I am married to a man who has ADHD. Our three sons also have ADHD. They’re not “a bit ADHD,” as some friends say when their kids are bouncing off the walls from a sugar high, they’re all the full-on, diagnosed by more than one specialist, medicated every day variety. Thanks for the suggestion — but, no, putting them to bed early, cutting out additives, and being firm will not help them.
Richard Ashcroft of The Verve was wrong when he sang “The drugs don’t work.” They do for my fam. All of my boys are on different types of medication, as well as different dosages, to be taken at different times of the day. Of course they are. I dole out their meds like Nurse Ratchett every morning because one of the fabulous things about ADHD is that no matter how many reminders, charts, and lists I employ, nothing — I repeat nothing — helps them remember to take their damn drugs. Or to do anything else for that matter. Ever.
At school or at work, medication allows them to sit in one place, to not shout out answers, say or do what are undeniably inappropriate things, and to stay focused on the task at hand. They get into trouble less. They make fewer mistakes. They tell me they are happier. They tell me they hate it when they don’t take their pills. They tell me when they feel their dosage isn’t right because they’ve grown again. They ask when they’re going to see their neurologist again. The eldest describes having ADHD and being unmedicated as knowing what he’s doing is wrong and going to end really, really badly but being utterly unable to stop it. How awful must that be?
As you can tell, I’m all for drugs for my family. Whatever works for you and yours, well, that’s up to you. But for every up, there has to be a down. And for them, that ‘down’ is when they come home from school or work. The drugs have worn off by then and the true extent of their ADHD brains having had to work seven times harder than a regular brain just to stay on track is revealed. The explosions of rage and the complete inability to complete even the simplest of tasks wear me down. Sometimes I joke about having to remind them to breathe in and out. But really, I’m not joking.
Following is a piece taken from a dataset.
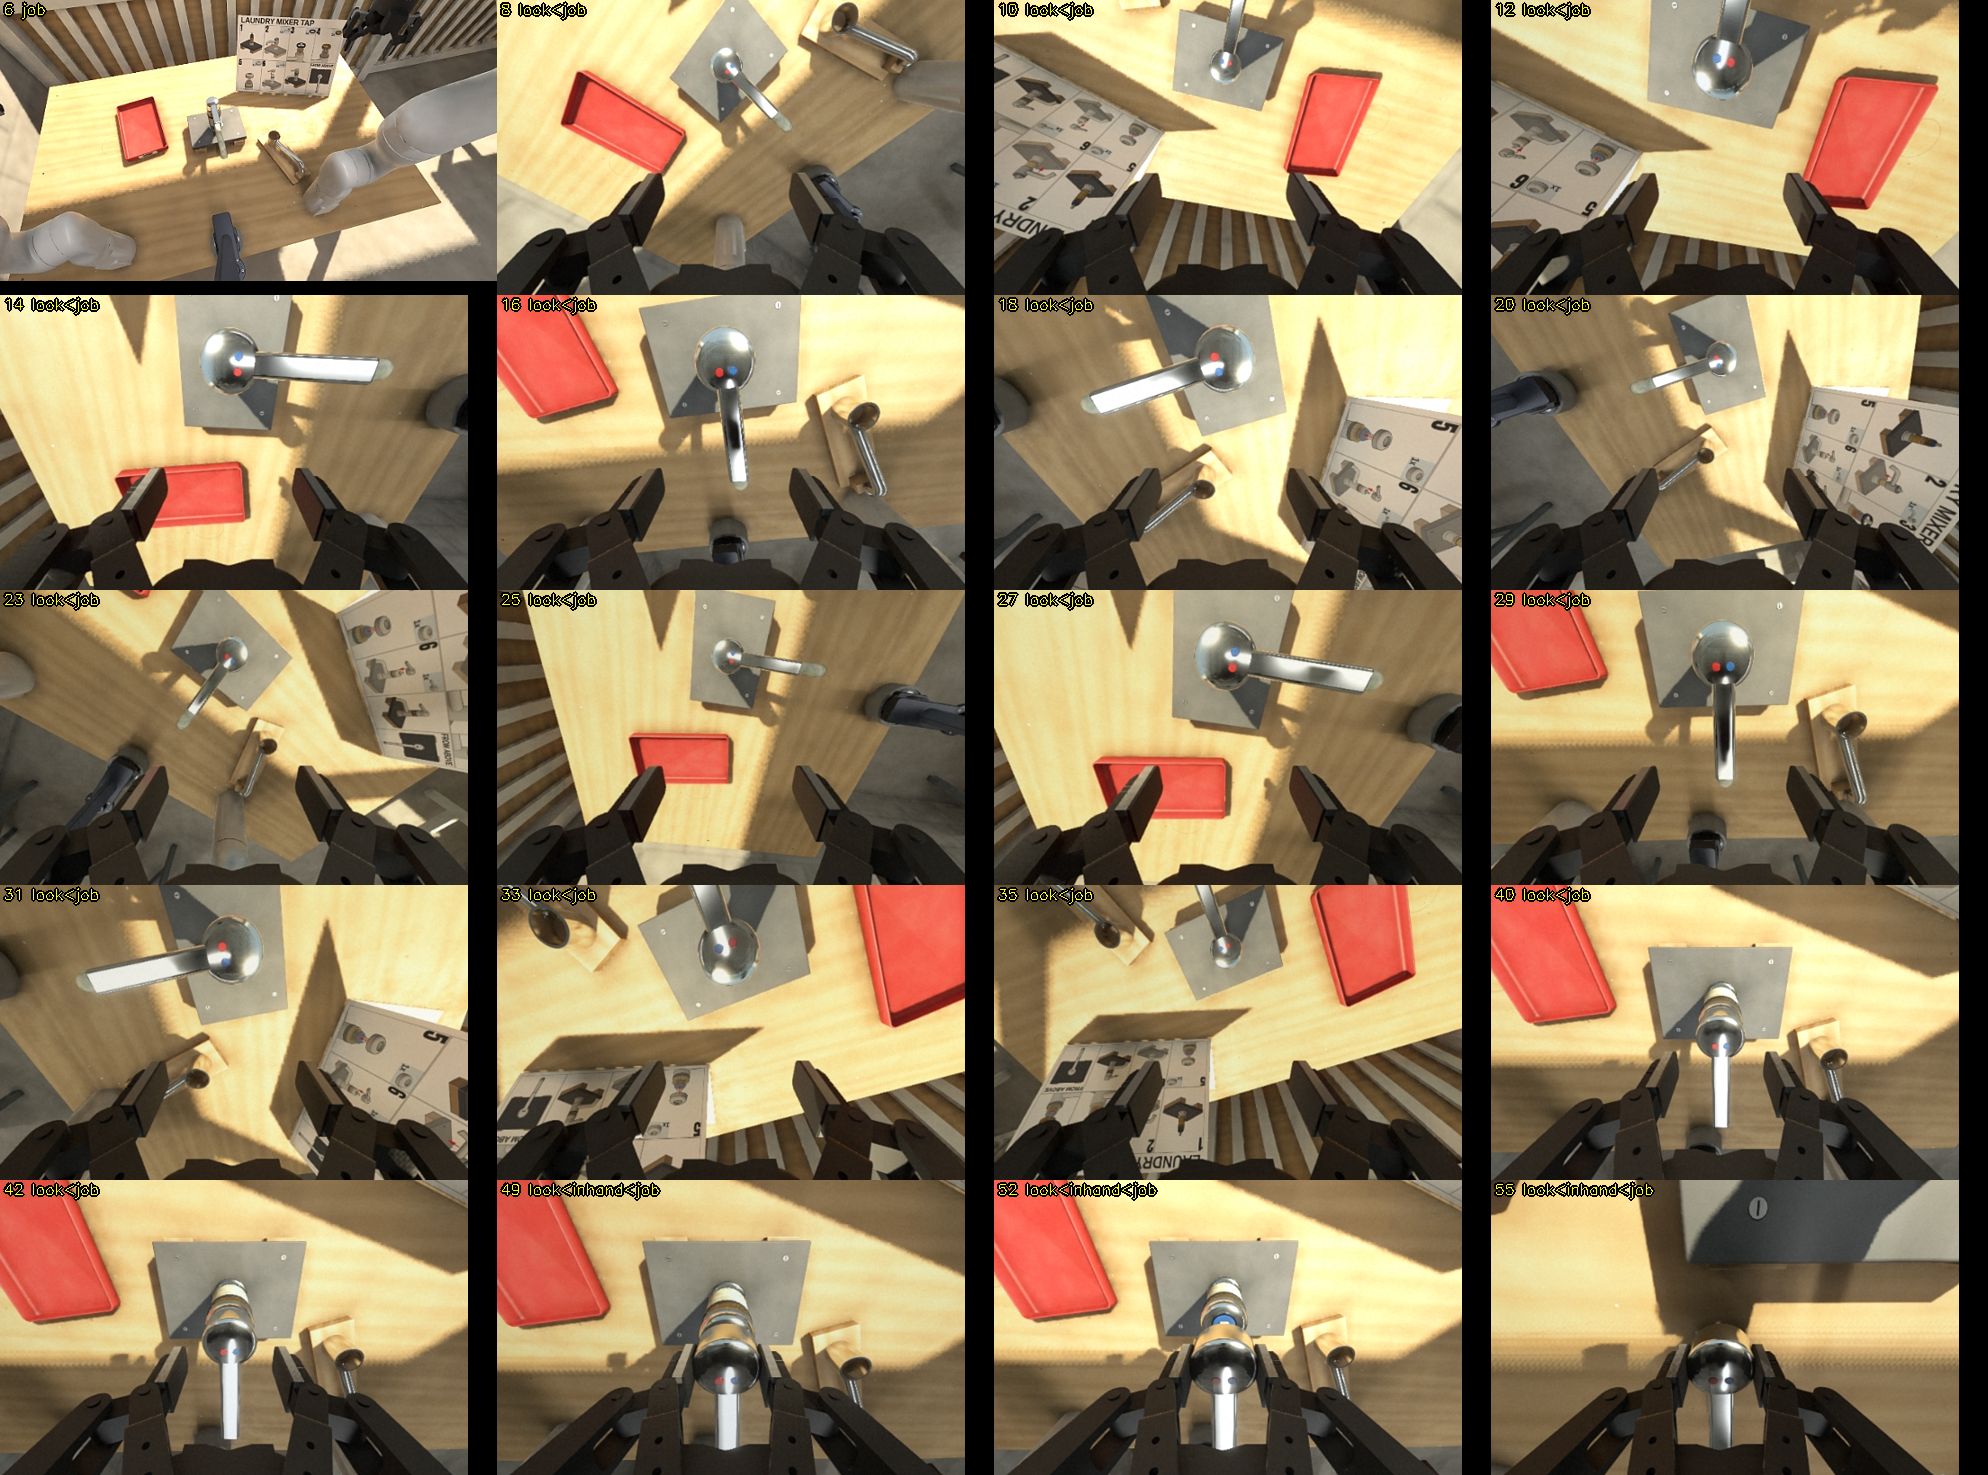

In many ways, it’s like having toddlers. Except they’re all much taller, stronger, and hairier than me. Plus toddlers grow up.
In the past I’ve tried to explain to friends and family what having ADHD really means. How it impacts all of our lives. How it defines relationships, their education, their careers, after school activities, and how we socialize. I’ve had to give up. Unless you’re at home with us between 6 a.m. and 8.30 a.m. or 3 p.m. and 11 p.m. when their meds aren’t in their systems, or you have a family member (or two, or three, or four) who is ADHD, you’ll probably never understand why I am quite so deeply, achingly exhausted.
I know I am unbelievably lucky. I really do. My loves are not dying. They are funny, clever, kind, and caring people who despite all of the above, I adore. There is no one I would rather be with. There is no one I would rather be a mom to and definitely no one I would rather be married to… most days. I recognize that I am incredibly fortunate to be able to access the services they need, both financially and logistically. I know all this. It’s just that sometimes I need to have a pity party and let it all out or else I really fear my head will literally explode.
Now, if you’ll excuse me, I need to go make my rounds with the meds.